Now I think it’s reasonable to invest that much effort in searching for Oslo, especially since you might find other things while you were at it. Who knows what remains to be discovered in these large, unexplored areas of the country? You might find a species of Archaea that evolved 3 billion years ago in a thermal vent on the ocean floor. It’s a long ways from that deep ocean vent to a valley in Norway, but you can crawl a long way in 3 billion years. Especially if the colony is being driven by a male Archaea, who doesn’t waste time seeing the sights along the way, and keeps the pit stops as short as possible. You might also find the last surviving tribe of Yeti. Or secret UFO landing sites. You should keep your eye out for these things. If you find one of them, you should mention it in your supplemental data.

It’s quite common in science to start looking for one thing and end up finding something else. In fact, sometimes you find things when you aren’t looking for anything particular at all. You know how it is: you come into the lab on a Sunday, just to putter around a bit, and suddenly, lying there in your Petri dish, is the ribosome.

This is the type of science we call non-hypothesis driven research. You grope around in the dark and suddenly your hands grasp onto something. Please don’t think of this as a reference to some sort of sexual activity because it is not. In any case, in non-hypothesis-driven research, you should always be prepared for surprises. You’re out in the field looking for Oslo, or maybe a new species of Archaea, and suddenly you find a Yeti. You’ll never get a Yeti back to the lab in a Petri dish. So when you’re doing non-hypothesis driven research, you should always take along a big net. And some tranquilizer darts.

It’s hard to get funding for this kind of research. When you apply for a grant they always ask what you’re expecting to find. This is kind of silly, because if you already knew, you wouldn’t need their money to find it. So when you’re applying for a grant you just sort of pretend that you don’t know what you’re going to find.

That’s harder to do when you’re trying to get funding for non-hypothesis-driven research. Under the section on “Expected results and impact,” you can’t just write, “I have absolutely no idea.” Instead you should say something like, “We expect to find either a new species of Archaea, the city of Oslo, or a Yeti.” It’s wise not to mention secret UFO landing sites in grant applications.

You work hard to finish the application, send it off, and then you start waiting. You wait for years and years, and you never hear back from the grant commission. The entire system is biased against non-hypothesis-driven research.

But think where we’d be without it. I don’t know who the first person was who discovered Oslo, but he certainly didn’t find it by using a map. Without that bold pioneer, we wouldn’t be here. We’d be somewhere else. Probably in Stockholm.
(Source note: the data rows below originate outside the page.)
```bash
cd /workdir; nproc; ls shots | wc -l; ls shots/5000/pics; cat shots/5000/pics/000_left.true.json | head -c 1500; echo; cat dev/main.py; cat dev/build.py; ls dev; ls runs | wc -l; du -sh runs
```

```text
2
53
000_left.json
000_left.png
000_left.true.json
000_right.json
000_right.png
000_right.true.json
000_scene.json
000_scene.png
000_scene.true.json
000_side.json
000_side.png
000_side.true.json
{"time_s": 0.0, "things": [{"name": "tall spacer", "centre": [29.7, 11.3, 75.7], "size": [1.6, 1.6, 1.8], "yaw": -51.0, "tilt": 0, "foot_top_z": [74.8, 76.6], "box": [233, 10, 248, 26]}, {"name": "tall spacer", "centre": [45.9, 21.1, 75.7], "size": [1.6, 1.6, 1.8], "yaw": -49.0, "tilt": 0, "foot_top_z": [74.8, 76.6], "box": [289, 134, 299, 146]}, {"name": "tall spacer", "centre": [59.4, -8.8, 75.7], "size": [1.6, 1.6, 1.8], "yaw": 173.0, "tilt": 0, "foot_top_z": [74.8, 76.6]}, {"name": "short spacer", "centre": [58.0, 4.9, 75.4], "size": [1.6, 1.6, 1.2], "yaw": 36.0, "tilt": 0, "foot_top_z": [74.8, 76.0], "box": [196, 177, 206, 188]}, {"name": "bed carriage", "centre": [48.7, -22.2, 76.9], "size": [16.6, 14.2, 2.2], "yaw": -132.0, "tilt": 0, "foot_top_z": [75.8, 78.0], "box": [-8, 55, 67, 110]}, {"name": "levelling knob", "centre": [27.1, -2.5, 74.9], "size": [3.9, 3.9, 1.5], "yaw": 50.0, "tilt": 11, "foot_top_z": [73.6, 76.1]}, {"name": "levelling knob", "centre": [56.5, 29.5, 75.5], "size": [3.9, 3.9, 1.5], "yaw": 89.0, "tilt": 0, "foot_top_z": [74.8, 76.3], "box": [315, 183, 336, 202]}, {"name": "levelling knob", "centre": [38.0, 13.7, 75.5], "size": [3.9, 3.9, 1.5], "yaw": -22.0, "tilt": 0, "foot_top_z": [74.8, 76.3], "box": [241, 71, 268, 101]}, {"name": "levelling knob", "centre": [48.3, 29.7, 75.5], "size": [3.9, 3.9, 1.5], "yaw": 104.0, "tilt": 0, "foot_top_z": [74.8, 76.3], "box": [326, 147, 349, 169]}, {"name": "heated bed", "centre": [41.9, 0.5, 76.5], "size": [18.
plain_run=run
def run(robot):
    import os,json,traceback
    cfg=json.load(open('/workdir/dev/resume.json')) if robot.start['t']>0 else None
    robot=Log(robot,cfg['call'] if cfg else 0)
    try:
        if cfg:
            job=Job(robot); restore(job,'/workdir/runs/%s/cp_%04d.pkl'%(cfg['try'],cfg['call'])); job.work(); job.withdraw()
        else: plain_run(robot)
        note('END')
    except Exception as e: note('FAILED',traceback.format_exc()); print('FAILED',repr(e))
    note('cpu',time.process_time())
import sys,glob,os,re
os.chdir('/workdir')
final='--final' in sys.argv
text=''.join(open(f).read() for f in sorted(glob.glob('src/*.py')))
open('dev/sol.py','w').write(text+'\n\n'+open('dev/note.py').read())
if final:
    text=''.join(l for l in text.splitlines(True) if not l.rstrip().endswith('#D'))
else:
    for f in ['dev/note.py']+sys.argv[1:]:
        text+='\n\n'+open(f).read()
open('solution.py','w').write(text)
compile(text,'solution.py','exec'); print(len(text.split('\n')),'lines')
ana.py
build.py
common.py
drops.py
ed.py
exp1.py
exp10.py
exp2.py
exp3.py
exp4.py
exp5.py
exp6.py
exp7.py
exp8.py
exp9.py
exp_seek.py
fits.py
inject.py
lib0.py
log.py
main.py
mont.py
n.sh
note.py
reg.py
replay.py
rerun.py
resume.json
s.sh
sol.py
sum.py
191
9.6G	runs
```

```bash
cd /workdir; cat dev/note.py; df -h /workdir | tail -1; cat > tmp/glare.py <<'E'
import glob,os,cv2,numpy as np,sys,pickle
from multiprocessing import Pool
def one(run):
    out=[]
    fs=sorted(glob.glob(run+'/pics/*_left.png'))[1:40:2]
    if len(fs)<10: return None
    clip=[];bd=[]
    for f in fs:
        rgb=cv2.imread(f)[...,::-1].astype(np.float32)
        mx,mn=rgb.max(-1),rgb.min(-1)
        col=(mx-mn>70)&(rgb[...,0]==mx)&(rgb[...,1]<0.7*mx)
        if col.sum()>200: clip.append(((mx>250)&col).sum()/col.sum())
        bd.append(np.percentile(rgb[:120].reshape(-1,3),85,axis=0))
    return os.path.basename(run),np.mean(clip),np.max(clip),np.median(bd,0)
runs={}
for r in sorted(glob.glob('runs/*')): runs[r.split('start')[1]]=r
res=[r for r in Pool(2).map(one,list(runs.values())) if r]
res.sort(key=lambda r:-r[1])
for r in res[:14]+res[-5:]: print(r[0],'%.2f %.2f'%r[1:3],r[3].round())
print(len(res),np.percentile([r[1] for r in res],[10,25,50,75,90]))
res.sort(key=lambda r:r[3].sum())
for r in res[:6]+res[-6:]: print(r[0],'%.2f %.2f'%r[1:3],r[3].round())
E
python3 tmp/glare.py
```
A novel, non-hypothesis-driven method to determine the location of Oslo

Abstract. Traditional methods of locating large foreign cities involve a time-consuming, manual inspection of maps, sometimes with the aid of a magnifying glass. Recent years have seen the development of automated, high-throughput technologies such as Google Maps. These methods, however, are of limited applicability in cases where you don’t have the right map, or when you are at Starbucks and the Internet server crashes. Here we use Oslo as a model system to develop a novel, non-hypothesis-driven approach for determining the location of any large object on Earth. The method can easily be adapted to find other cities as well as smaller entities, such as new species of Archaea, or Yeti.